The Miami Grand Prix Track Is Designed to Thrill Formula 1 Fans
Published May 7 2022, 11:57 a.m. ET
As Formula 1 racers gear up for the inaugural 2022 Miami Grand Prix tomorrow, Sunday, May 8, racing fans have questions about the new Miami International Autodrome. Namely, is the Miami F1 track permanent?
The answer is yes… and no! The track surface is “a temporary circuit, but one designed to have a permanent feel,” according to Formula 1’s website. Some elements, including the track surface, will stay in place for next year’s race. Other elements, meanwhile, will make way for football fans. Read on…
The Autodrome’s track and infrastructure is permanent — everything else can be removed.
After landing the Grand Prix race in April 2021, organizers in Miami worked to transform the Miami Dolphins’ Hard Rock Stadium into a Formula 1 venue. A major challenge was that the nine-month construction project had to run concurrent with Dolphins and University of Miami football games, the Orange Bowl semifinal, the Miami Open, and other events, as USA Today reports.
Developers considered 36 layouts before settling on the 5.41-kilometer layout that now wends it way through the stadium campus. The track — made of asphalt, limestone, and granite — is permanent. At other times of the year, sections of this “hybrid” track will be used for the Florida Turnpike and for concert and football game parking, according to MotorTrend.
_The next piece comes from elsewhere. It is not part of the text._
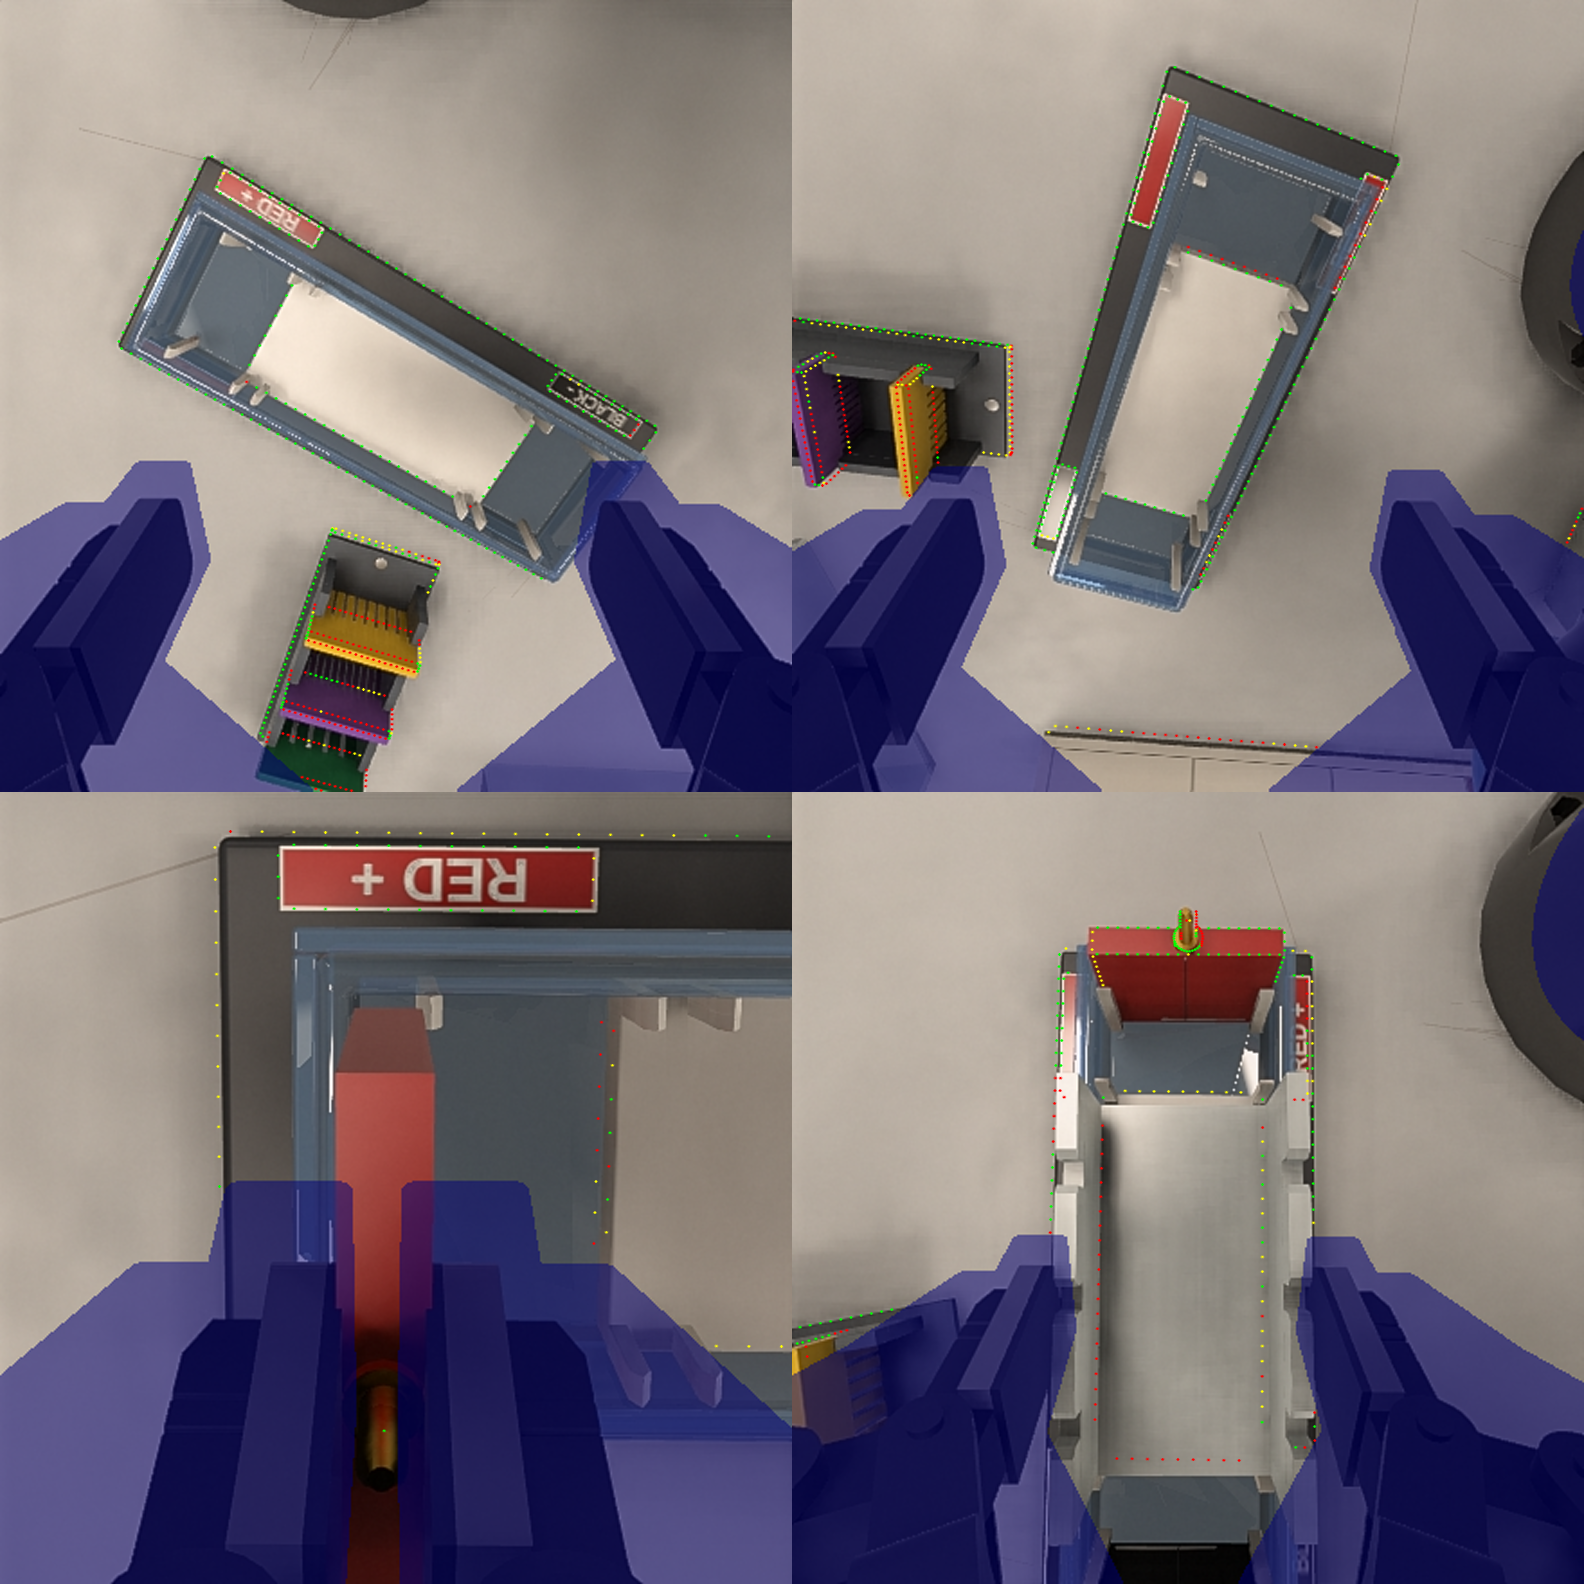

The race tower, pit garages, and underground infrastructure are also permanent, ready for next year’s Grand Prix, according to USA Today.
Everything else, though, can be removed after Sunday’s race, including the 2,870 Geobrugg blocks that provide concrete barriers along the track.
The Miami track is a “street-track spectacular.”
Formula 1 calls the Miami International Autodrome track “a thrilling, 19-turn lap” and a “street-track spectacular” that is similar to Albert Park in Melbourne, Australia, the site of the Australian Grand Prix. The Miami layout boasts 19 corners, three straightaways, three drag reduction zones, and multiple elevation changes — including an overpasses and underpasses.
The track starts next to Hard Rock Stadium and then passes the Dolphins’ practice facility and the MIA Marina and Yacht club, which has yachts perched on a plywood platform designed to look like Biscayne Bay waters. Next up are segments that run under a gondola system and next to the Hard Rock Beach Club, which features swimming pools and cabanas and a concert stage for Grand Prix performers like Maluma and Post Malone. And the most challenging segment passes under the Florida Turnpike.
Organizers estimate drivers will hit a top speed of 320 kilometers per hour — close to 200 miles per hour — as they navigate 57 laps for a total race distance of 308.3 kilometers, or 191.6 miles.
And organizers anticipate that the F1 race will bring in hundreds of millions of dollars to Miami as racing fans head to the Sunshine State for the city’s inaugural Grand Prix.
“It’s a big, brave thing to do to start something so big that it makes the Super Bowl look tiny,” Apex Circuit Design owner Clive Bowen, lead designer of the Miami track, told USA Today. “[The] Super Bowl is America’s biggest sporting event, and it’s contained within a stadium. Every single square inch of this property here has an activation on it. And wherever you look, there’s something to entertain.”